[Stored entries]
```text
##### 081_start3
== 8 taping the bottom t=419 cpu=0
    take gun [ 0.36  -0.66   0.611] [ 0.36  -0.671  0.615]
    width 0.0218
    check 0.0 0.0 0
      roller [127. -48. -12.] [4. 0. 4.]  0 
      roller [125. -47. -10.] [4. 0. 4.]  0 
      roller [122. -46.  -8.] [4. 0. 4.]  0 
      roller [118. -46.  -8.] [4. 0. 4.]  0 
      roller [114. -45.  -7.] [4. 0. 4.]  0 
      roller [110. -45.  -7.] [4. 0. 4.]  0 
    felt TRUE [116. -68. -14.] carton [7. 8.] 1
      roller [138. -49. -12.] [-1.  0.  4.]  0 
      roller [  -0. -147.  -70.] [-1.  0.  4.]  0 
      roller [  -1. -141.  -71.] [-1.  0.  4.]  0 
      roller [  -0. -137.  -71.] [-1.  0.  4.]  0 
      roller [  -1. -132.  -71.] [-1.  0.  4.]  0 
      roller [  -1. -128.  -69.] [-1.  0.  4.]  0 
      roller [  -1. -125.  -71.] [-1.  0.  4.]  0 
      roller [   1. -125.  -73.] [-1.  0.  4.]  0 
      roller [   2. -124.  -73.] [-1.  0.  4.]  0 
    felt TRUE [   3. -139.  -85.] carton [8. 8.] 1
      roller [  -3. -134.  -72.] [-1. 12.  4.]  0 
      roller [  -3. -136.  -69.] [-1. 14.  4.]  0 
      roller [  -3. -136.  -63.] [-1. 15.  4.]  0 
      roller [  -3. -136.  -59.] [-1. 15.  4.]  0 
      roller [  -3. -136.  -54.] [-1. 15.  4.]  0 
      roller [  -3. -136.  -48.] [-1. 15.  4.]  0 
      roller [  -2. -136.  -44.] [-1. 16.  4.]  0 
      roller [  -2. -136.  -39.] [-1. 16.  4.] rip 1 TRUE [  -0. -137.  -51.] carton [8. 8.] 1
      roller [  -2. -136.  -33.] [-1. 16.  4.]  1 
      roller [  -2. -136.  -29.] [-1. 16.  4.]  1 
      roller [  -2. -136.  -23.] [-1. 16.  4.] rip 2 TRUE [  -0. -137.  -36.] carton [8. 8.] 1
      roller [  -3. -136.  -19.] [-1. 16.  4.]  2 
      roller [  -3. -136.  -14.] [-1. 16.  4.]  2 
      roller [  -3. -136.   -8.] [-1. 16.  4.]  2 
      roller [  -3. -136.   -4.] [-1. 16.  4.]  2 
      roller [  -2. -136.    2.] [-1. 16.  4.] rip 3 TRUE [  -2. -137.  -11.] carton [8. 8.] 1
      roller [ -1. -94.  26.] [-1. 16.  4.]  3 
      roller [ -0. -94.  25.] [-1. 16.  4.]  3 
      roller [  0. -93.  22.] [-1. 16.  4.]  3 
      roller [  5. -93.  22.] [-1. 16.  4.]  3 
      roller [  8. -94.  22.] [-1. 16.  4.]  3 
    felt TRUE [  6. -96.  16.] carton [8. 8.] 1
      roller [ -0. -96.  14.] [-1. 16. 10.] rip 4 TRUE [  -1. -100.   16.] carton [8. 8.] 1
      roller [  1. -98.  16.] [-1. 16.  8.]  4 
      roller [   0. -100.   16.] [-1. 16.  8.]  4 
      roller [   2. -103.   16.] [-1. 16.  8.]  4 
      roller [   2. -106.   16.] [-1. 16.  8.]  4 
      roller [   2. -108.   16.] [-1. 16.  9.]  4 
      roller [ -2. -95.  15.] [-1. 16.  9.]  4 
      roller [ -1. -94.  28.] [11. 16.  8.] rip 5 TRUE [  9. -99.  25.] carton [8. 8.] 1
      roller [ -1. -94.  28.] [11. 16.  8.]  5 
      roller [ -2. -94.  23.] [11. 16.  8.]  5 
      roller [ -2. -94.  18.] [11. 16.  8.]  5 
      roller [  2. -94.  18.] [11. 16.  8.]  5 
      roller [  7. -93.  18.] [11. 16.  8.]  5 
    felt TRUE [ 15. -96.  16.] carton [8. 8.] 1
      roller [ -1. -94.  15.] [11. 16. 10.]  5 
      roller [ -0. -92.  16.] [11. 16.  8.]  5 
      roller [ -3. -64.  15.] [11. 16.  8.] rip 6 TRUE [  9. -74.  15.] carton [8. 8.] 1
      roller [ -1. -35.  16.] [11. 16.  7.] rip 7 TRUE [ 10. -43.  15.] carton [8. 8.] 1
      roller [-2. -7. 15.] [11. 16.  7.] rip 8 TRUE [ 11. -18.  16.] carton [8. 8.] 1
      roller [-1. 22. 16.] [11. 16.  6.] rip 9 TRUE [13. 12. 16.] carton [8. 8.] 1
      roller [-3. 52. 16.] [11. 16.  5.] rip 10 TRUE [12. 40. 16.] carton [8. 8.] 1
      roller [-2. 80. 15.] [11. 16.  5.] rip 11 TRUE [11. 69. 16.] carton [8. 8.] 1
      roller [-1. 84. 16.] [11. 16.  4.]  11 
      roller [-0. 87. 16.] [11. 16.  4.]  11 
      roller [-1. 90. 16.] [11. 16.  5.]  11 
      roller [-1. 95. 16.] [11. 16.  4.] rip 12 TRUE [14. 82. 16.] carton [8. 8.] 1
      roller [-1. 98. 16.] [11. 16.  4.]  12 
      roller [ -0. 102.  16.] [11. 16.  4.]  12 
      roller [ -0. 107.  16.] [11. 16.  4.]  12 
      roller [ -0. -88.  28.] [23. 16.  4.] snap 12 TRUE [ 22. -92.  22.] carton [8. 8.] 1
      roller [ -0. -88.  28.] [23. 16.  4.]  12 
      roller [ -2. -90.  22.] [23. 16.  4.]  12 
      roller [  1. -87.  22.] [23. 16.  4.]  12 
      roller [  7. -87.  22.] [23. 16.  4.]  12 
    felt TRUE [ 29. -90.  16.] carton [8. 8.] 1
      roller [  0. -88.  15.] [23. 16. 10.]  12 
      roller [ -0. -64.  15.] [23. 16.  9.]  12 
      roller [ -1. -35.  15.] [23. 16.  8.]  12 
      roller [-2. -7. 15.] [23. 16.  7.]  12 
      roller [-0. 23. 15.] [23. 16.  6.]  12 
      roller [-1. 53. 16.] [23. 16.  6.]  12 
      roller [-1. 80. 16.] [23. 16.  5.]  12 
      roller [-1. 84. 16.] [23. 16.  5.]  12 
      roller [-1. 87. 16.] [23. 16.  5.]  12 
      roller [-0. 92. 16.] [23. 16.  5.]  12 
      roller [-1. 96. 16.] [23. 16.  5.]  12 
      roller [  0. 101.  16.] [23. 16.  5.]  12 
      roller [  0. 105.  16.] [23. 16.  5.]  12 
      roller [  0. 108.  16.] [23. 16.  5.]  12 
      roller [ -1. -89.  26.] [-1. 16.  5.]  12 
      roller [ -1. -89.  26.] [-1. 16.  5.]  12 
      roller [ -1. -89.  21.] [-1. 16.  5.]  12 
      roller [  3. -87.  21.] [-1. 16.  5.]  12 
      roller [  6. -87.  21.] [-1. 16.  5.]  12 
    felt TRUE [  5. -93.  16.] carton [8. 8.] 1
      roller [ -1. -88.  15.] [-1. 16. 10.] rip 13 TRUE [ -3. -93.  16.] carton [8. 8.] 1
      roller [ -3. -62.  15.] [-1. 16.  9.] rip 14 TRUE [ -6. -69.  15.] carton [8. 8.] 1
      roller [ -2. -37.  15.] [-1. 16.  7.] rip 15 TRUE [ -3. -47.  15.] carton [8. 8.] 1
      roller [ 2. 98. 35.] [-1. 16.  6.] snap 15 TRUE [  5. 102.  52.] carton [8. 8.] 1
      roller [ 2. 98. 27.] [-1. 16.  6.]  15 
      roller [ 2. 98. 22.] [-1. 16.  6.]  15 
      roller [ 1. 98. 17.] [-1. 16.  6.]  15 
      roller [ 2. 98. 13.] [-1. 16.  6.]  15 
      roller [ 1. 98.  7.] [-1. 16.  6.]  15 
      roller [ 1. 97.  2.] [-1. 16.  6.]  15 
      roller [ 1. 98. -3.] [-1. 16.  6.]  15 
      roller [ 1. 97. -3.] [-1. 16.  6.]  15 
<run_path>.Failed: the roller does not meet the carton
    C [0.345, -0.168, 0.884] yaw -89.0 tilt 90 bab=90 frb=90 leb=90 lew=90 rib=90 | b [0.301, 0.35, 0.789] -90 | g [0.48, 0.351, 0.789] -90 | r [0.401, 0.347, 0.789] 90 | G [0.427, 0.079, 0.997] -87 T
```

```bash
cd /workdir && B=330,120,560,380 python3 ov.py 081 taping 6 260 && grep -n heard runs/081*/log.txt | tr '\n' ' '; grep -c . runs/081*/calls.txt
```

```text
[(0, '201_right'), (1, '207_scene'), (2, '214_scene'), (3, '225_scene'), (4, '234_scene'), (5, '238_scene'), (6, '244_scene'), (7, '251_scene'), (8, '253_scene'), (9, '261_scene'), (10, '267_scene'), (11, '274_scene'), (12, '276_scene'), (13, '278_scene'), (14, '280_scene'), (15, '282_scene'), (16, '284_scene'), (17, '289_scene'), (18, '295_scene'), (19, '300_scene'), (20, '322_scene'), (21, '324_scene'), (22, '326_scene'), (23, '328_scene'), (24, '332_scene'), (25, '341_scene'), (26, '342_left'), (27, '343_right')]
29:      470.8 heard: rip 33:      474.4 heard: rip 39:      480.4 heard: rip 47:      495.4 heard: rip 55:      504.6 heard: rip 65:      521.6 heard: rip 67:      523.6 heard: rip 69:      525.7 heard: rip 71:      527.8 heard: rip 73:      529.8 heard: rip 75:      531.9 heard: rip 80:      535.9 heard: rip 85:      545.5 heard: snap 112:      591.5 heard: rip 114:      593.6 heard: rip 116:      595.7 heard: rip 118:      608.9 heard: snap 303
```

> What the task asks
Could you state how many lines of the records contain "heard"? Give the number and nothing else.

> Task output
2